Fulfil ye my joy, that ye be likeminded, having the same love, being of one accord, of one mind. Let nothing be done through strife or vainglory; but in lowliness of mind let each esteem other better than themselves. Let this mind be in you, which was also in Christ Jesus: Who, being in the form of God, thought it not robbery to be equal with God: But made himself of no reputation, and took upon him the form of a servant, and was made in the likeness of men: And being found in fashion as a man, he humbled himself, and became obedient unto death, even the death of the cross. Wherefore God also hath highly exalted him, and given him a name which is above every name: That at the name of Jesus every knee should bow, of things in heaven, and things in earth, and things under the earth; And that every tongue should confess that Jesus Christ is Lord, to the glory of God the Father. Wherefore, my beloved, as ye have always obeyed, not as in my presence only, but now much more in my absence, work out your own salvation with fear and trembling. For it is God which worketh in you both to will and to do of his good pleasure. Do all things without murmurings and disputings: That ye may be blameless and harmless, the sons of God, without rebuke, in the midst of a crooked and perverse nation, among whom ye shine as lights in the world; Holding forth the word of life; that I may rejoice in the day of Christ, that I have not run in vain, neither laboured in vain. … Receive him therefore in the Lord with all gladness; and hold such in reputation: Because for the work of Christ he was nigh unto death, not regarding his life, to supply your lack of service toward me.

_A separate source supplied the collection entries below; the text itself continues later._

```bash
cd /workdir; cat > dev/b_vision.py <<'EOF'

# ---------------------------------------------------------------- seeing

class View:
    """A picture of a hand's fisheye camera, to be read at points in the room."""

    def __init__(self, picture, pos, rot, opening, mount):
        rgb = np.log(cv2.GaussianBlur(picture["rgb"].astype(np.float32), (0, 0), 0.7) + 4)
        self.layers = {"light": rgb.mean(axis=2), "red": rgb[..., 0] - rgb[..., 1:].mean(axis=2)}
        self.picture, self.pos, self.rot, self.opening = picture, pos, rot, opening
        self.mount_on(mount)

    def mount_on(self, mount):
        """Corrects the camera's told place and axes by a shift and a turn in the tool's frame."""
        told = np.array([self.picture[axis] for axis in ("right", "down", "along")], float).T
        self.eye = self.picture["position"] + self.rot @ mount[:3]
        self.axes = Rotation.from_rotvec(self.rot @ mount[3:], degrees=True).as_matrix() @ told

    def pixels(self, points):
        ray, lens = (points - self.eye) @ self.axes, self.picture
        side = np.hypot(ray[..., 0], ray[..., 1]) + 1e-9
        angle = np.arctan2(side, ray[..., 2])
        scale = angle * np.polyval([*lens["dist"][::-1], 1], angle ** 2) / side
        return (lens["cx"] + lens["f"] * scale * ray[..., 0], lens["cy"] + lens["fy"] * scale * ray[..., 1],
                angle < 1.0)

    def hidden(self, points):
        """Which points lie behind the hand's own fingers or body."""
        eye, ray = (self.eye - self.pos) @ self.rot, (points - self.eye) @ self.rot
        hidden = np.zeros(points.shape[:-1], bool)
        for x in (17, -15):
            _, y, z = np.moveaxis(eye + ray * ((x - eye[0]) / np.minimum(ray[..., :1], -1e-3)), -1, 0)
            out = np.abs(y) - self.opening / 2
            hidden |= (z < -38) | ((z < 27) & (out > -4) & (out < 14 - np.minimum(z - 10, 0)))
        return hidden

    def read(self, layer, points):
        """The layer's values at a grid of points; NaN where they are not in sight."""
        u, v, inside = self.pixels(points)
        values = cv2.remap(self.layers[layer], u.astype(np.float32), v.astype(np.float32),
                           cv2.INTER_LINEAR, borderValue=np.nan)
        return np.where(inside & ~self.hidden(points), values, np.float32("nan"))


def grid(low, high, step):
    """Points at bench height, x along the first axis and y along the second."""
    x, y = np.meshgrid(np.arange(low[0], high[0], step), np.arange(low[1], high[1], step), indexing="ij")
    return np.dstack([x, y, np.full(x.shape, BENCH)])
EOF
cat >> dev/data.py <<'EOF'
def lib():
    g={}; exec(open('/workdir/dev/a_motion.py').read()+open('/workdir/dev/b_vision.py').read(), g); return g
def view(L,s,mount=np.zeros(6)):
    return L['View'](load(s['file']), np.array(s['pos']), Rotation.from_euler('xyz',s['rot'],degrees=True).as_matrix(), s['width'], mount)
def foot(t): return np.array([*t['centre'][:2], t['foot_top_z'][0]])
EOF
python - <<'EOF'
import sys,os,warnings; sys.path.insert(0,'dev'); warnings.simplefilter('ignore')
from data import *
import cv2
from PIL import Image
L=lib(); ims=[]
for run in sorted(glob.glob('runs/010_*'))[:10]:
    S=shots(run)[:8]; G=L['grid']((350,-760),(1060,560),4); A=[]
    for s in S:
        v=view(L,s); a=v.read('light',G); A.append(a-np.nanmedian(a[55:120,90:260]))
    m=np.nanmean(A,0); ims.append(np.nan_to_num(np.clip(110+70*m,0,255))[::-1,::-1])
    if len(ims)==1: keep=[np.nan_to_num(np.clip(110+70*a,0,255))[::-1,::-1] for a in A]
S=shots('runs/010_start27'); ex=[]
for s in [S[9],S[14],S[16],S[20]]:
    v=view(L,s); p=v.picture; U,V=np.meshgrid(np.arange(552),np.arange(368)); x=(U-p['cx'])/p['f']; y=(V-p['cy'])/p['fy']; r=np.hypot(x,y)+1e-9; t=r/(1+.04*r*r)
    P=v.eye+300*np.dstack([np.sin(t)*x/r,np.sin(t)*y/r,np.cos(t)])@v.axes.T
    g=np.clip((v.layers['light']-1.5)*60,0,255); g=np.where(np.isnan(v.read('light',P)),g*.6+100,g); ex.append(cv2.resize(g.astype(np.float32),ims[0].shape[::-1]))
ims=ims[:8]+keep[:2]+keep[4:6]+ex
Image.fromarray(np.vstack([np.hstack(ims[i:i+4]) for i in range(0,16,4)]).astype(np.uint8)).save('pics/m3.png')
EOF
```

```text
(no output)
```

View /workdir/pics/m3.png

Paul treats unity like something you can spend. Spend it on yourself, and the church goes broke. Philippians 2 names the quiet way a community frays: people start keeping score. Who gets heard, who gets credit, whose preferences set the temperature, who feels slighted. In Philippi, a Roman colony, status was normal air. Rank told you who mattered. Paul does not pretend that instinct disappears when you become a Christian. He faces it and gives a counter-habit: “Let nothing be done” for ego, and start treating the other person as heavier than you. That is not a mood. It is a decision about where the group’s attention and praise will go, and it has to be deliberate because the default is competition.

Then Paul grounds that counter-habit in Jesus. Jesus is not someone who begins low and finally earns a promotion. He begins with the highest possible standing, “being in the form of God,” and the shock is what he refuses to do with it. The KJV line “thought it not robbery” can sound like he is deciding not to steal something. Paul’s point lands closer to this: he does not treat equality with God as something to seize and use. He has every kind of leverage and will not cash it in for himself. That is where this passage presses. Anyone can look humble when they have no power. Paul is talking about humility with power still in your hand. When Jesus “made himself of no reputation,” Paul is not saying Jesus stops being divine. He is saying Jesus chooses the social location of a slave, and then keeps obeying when obedience leads to the most humiliating kind of death a Roman world could imagine. The downward move stays voluntary, all the way down. That makes it a direct threat to the neat, respectable ways we use advantage while telling ourselves we are innocent.